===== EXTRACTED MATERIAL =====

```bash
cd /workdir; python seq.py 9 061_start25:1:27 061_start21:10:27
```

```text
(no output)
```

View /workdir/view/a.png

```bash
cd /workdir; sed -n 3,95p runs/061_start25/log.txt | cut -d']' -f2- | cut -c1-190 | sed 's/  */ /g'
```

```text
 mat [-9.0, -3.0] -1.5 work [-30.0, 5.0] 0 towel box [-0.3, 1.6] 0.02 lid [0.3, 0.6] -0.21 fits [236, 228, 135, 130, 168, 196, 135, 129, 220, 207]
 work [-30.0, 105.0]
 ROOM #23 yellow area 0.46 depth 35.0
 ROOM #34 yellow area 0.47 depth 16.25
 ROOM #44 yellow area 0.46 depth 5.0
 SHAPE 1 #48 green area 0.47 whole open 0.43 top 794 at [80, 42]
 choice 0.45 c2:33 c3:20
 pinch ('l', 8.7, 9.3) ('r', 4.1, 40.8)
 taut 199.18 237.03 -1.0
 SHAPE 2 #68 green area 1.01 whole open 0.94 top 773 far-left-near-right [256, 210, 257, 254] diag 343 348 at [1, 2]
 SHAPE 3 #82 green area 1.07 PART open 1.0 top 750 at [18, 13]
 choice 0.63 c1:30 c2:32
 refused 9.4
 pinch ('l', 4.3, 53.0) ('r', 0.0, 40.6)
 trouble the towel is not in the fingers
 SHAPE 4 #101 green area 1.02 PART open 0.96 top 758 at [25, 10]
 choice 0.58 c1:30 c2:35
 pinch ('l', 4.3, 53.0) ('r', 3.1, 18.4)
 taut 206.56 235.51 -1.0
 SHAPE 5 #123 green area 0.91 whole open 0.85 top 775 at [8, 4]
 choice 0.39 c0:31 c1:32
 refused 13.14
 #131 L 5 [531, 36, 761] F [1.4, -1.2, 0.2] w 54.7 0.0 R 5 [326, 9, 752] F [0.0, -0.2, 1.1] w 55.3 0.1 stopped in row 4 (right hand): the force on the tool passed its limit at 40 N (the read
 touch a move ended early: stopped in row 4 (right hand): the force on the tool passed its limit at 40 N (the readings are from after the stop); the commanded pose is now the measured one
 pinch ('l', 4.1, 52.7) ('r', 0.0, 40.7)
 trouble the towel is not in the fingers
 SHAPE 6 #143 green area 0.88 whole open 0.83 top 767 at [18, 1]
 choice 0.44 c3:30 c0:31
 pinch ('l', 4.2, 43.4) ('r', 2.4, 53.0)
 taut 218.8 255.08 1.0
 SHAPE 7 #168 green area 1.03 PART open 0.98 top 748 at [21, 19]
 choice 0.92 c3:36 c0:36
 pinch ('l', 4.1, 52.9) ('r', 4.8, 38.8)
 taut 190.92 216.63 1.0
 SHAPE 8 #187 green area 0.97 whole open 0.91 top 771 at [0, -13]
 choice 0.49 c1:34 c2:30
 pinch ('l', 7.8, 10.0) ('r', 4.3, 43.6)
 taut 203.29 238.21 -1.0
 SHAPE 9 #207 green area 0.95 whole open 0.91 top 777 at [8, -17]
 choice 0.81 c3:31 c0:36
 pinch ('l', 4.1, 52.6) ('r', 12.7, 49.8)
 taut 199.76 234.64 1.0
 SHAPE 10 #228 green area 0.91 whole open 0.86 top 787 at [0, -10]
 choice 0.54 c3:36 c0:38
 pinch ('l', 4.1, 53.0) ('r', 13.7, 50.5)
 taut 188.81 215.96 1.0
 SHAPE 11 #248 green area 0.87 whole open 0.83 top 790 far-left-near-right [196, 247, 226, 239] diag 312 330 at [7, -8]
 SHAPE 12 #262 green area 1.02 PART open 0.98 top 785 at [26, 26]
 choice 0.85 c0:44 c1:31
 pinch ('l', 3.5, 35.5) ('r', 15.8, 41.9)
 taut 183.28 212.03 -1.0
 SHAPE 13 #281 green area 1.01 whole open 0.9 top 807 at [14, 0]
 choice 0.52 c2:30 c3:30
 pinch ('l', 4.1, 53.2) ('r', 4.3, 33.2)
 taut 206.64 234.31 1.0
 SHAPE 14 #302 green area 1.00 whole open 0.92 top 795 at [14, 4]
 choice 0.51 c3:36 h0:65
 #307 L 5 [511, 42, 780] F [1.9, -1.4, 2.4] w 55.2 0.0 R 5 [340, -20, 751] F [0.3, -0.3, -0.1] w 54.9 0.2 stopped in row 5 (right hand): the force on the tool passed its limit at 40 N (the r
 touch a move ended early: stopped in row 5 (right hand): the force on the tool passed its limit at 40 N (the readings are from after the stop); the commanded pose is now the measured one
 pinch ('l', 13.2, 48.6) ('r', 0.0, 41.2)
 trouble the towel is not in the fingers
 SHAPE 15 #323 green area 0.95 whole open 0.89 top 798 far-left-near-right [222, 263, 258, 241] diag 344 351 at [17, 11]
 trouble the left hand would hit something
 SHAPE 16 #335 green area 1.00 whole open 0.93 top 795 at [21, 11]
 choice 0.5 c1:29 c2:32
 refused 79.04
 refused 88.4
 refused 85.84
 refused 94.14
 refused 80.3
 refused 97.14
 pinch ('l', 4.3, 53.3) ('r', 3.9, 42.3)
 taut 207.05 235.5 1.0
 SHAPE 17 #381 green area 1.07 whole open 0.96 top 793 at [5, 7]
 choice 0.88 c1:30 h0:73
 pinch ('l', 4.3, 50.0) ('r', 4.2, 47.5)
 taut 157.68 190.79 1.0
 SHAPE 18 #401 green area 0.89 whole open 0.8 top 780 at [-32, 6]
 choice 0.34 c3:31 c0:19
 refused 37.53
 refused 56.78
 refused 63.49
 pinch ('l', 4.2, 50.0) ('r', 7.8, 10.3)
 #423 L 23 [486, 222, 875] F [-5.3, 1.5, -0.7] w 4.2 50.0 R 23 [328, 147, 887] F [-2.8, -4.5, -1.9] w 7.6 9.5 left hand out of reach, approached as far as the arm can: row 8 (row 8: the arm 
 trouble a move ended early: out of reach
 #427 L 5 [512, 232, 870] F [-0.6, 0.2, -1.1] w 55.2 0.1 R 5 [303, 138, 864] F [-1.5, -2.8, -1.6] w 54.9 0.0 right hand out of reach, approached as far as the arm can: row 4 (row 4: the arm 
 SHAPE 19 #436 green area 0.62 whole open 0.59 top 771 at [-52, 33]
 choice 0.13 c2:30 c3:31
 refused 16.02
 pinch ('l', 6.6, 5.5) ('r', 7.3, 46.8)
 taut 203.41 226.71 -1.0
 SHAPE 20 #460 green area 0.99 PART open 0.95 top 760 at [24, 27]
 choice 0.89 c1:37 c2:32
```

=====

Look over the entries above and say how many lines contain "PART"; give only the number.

5